In the chapter we also give several examples of applications that represent particular instances of the metamodel or subparts. But we also present one sample application that instantiates the whole metamodel in order to transmit and synthesize a previously analyzed and extracted musical melody.
Chapter 6. An Object-Oriented Music Model
Finally in this chapter we present an object-oriented music model that can be interpreted as an instance of the basic Digital Signal Processing Object-Oriented Metamodel dealing in this case with higher-level symbolic musical data.
Following again the object-oriented paradigm we model a music system as a set of interrelated objects. These objects will in general belong to one of the following abstract classes: Instrument, Generator, Note or Score.
An Instrument is a generating Processing object that receives input controls and generates an output sound. An Instrument is as a matter of fact a logical grouping of autonomous units named Generators. A Generator is the atomic sound producing unit in an instrument and can be independently controlled from the other generators (although it often receives their influence). Examples are the six strings in a guitar or each of the keys in a piano.

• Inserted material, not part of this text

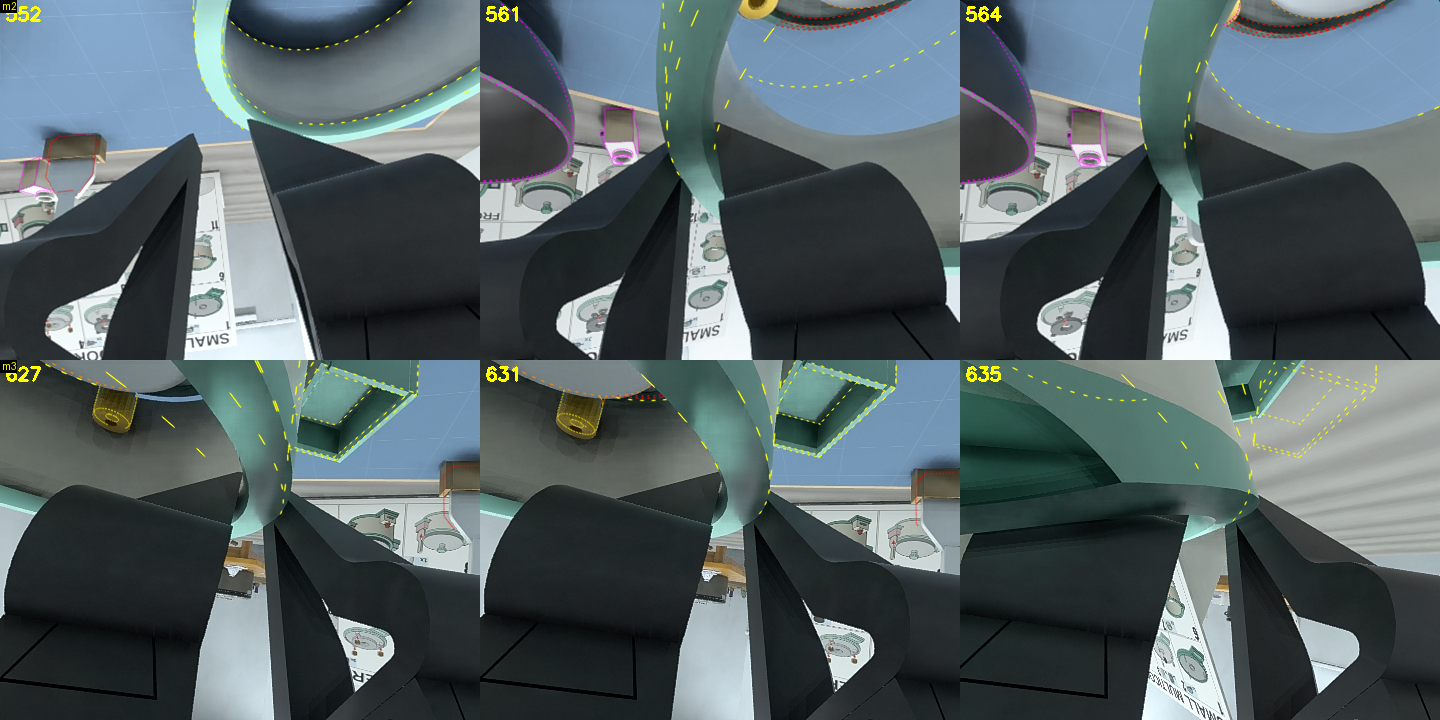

A Note is the actual sounding object attached to each generator. A Note can be turned on and off and its properties depend on the internal state of its associated Generator and Instrument.
Finally the internal state of the whole object-oriented music system changes in response to events that are sent to particular Instruments or Generators. A time-ordered collection of such events is known as a Score.
The abstract model described is implemented in the MetriX language or in its XML-based version MetriX-ML. MetriX-ML is a Music-N language that therefore offers a way of defining both Instruments and Scores. It is implemented in CLAM and, apart from the concepts previously presented, includes support for defining timbre spaces, break-point-functions and relations between control parameters in an Instrument.